Para acceder a esas joyas, para abrir la puerta de la cámara del Tesoro de la catedral, estancia donde duermen el sueño de los siglos, se necesita reunir siete llaves, cada una de las cuales está al cuidado de un alto cargo del Estado: el presidente de la República Checa –o sea, el mencionado Petr Pavel—, el primer ministro, el arzobispo de Praga, los presidentes del Senado y de la Cámara de Diputados, el deán del Capítulo Metropolitano de San Vito y el alcalde de Praga

Antes de Heydrich hubo otro usurpador, del que hablé aquí hace cinco o seis años: Virgil Suchy. Era un oscuro funcionario de último nivel en el ayuntamiento de Praga antes de la primera guerra mundial.

Inventándose la excusa de la próxima visita a Praga de un miembro de la familia imperial que iba a llegar desde Viena, Suchy convenció a los secretarios de todas esas instancias institucionales de que le entregasen “su” llave. Cuando hubo reunido las siete, fue a la catedral, subió la escalera de caracol que lleva a la Cámara del Tesoro, abrió la puerta…

Como no volvió a su escritorio en el ayuntamiento, despertó alguna sospecha. Se supo que había estado reuniendo las llaves del tesoro. Con mucha angustia fueron los notables de la ciudad a buscarle, subieron la misma escalera de caracol, encontraron la puerta abierta…

Y allí encontraron a Suchy, sentado en el trono, envuelto en el manto, con el cetro a sus pies, caído de su mano, y la corona ladeada sobre la cabeza.
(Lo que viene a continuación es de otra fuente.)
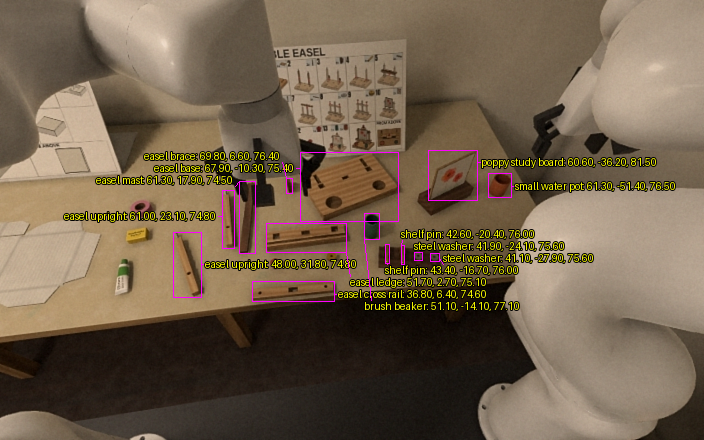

Tenía el rostro desencajado por la mueca de “una risa inquietante”. Estaba muerto. La tremenda emoción le había provocado un ataque al corazón.

Esto, por lo menos, es lo que contó Johaness Urzidil (1896-1970) en el mejor relato de su Tríptico de Praga. Urzidil fue un checoslovaco de ascendencia judía por parte de madre y escritor en lengua germana, y cuando los alemanes invadieron Checoslovaquia emigró a Gran Bretaña y desde allí se exilió en Estados unidos. Nunca pudo volver a su país natal, y el Tríptico es el magnífico homenaje que le dedica y un testimonio de nostalgia incurable. En España lo editó, en 2005, Pre-textos.